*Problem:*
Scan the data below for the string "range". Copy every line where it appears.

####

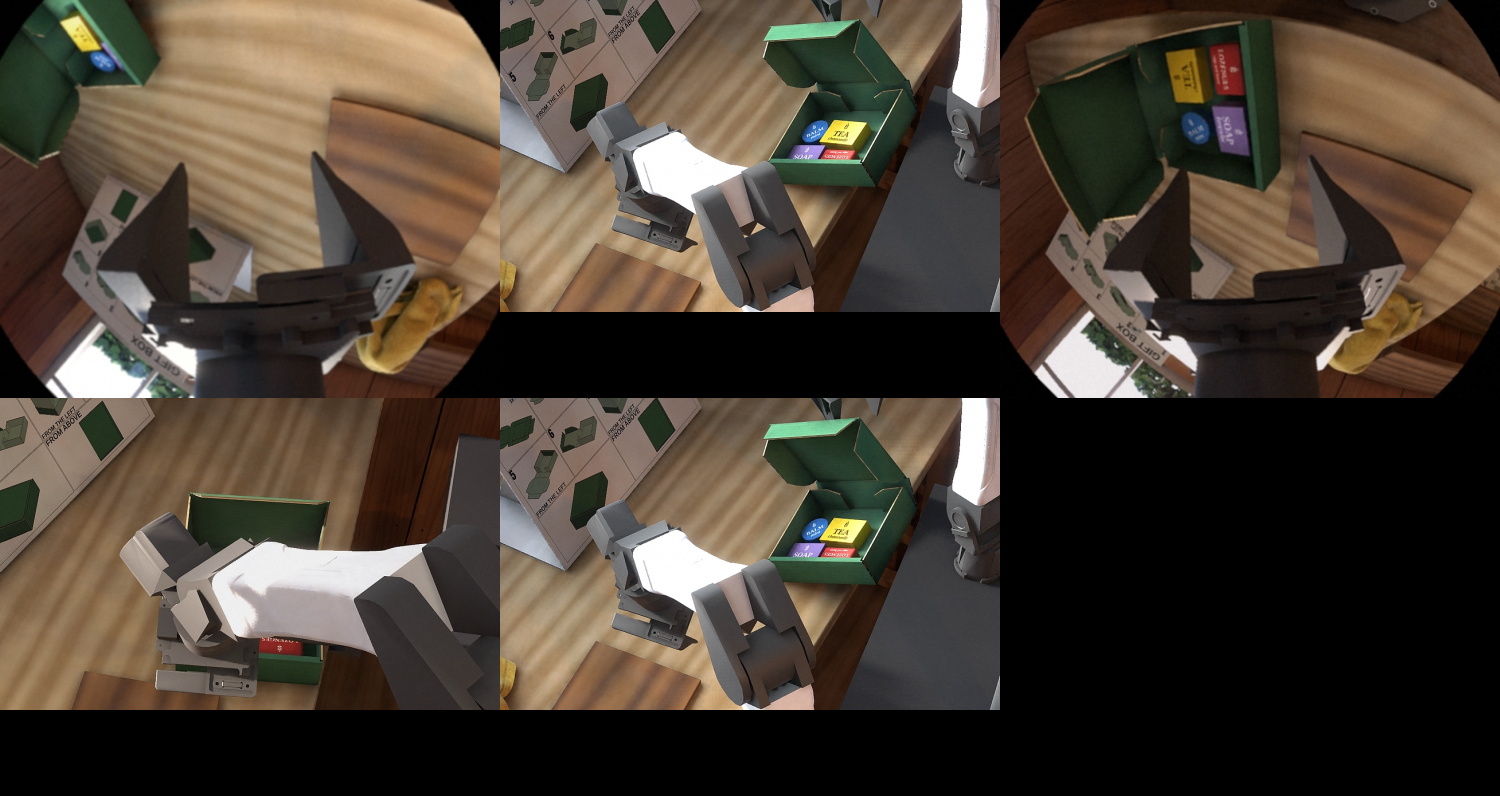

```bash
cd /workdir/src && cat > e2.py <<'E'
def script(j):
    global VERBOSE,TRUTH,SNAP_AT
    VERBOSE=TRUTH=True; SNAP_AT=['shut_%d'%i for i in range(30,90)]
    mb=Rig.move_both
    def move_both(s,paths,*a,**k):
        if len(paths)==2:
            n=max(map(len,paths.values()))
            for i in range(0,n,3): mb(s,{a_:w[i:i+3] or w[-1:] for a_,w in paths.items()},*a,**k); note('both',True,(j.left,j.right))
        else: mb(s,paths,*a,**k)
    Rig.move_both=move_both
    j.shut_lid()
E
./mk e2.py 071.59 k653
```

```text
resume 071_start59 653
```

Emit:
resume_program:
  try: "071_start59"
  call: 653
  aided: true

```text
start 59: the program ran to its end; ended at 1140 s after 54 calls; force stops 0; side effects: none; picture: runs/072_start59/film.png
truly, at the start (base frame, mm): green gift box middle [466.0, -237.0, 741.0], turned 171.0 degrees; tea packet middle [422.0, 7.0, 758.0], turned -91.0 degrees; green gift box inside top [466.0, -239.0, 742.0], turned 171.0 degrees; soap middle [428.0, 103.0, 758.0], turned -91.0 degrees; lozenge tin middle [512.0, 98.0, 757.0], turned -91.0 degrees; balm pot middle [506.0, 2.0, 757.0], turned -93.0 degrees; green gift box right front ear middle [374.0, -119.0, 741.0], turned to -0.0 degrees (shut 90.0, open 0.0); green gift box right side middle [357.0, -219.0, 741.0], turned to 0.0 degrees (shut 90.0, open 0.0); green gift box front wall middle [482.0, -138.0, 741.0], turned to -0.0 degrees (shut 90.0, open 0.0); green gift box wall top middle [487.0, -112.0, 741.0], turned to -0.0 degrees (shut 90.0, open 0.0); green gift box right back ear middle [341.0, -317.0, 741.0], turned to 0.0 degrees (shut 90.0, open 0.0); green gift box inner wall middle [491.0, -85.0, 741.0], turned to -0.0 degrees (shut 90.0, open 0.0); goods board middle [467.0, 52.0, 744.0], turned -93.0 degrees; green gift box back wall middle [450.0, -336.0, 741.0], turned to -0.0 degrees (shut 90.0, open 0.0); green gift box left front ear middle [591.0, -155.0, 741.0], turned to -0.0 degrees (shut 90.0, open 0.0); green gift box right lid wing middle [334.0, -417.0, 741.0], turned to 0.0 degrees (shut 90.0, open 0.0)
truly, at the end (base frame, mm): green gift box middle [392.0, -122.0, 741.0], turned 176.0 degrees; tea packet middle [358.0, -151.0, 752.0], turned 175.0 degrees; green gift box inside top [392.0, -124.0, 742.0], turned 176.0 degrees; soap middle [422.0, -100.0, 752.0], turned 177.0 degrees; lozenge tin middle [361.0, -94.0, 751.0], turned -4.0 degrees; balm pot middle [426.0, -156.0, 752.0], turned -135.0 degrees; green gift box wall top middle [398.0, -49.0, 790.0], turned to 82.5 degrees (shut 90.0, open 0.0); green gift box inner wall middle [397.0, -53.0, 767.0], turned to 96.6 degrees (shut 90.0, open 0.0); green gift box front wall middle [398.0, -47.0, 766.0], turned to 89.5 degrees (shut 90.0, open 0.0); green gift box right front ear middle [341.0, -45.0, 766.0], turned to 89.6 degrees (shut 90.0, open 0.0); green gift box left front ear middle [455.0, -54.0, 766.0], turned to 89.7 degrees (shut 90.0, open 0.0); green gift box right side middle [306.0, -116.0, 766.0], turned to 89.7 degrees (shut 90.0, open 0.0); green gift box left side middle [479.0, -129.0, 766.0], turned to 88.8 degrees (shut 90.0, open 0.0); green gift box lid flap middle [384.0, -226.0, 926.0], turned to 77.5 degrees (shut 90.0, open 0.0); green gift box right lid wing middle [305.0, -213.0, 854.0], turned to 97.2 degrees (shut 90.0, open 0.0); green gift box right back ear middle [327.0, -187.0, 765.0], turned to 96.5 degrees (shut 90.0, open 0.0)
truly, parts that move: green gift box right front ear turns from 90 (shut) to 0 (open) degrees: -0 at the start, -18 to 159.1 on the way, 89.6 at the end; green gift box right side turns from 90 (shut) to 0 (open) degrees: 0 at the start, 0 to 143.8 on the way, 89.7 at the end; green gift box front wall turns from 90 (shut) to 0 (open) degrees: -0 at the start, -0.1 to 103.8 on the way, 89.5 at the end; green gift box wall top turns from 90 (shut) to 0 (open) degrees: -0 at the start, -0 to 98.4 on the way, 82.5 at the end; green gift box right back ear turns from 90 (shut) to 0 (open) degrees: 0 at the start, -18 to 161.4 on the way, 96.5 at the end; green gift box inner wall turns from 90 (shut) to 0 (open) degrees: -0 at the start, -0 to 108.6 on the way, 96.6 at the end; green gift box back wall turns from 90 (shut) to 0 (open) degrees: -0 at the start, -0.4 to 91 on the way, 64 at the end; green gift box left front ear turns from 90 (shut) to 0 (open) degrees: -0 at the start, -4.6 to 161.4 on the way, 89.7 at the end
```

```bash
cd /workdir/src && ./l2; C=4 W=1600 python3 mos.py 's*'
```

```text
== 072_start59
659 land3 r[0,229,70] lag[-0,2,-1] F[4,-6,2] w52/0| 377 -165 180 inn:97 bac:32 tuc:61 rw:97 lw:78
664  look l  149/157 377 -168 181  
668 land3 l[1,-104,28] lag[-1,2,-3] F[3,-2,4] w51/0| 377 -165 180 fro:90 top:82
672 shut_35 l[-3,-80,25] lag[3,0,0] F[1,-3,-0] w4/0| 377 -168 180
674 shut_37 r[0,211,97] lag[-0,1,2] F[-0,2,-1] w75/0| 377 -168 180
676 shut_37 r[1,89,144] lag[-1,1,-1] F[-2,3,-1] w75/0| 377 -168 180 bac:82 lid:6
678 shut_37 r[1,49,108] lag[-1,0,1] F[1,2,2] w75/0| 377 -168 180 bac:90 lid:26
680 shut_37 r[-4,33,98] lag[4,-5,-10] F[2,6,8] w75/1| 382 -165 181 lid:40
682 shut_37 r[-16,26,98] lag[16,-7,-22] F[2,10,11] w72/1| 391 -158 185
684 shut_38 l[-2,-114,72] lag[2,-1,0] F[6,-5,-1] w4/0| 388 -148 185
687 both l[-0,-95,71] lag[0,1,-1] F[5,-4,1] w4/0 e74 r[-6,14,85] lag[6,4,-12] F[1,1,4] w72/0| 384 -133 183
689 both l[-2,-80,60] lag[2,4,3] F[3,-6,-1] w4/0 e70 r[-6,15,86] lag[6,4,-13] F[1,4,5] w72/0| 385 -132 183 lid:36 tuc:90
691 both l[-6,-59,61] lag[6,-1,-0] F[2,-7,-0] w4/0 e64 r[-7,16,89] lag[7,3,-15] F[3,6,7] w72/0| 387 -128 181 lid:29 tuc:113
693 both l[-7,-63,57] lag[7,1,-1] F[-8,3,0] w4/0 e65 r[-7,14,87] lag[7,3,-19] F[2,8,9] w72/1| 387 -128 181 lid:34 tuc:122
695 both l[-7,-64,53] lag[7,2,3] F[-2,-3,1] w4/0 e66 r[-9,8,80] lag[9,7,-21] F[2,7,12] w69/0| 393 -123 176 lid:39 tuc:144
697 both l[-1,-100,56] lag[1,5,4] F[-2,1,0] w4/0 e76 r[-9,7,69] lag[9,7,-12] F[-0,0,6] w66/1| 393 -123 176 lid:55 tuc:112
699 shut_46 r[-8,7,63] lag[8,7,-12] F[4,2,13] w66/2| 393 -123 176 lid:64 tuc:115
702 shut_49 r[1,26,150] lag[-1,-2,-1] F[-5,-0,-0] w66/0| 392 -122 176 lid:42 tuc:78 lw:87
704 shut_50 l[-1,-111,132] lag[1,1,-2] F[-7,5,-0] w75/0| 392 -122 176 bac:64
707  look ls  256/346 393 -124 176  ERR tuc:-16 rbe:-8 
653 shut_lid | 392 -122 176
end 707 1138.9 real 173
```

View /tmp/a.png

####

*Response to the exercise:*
    VERBOSE=TRUTH=True; SNAP_AT=['shut_%d'%i for i in range(30,90)]
            for i in range(0,n,3): mb(s,{a_:w[i:i+3] or w[-1:] for a_,w in paths.items()},*a,**k); note('both',True,(j.left,j.right))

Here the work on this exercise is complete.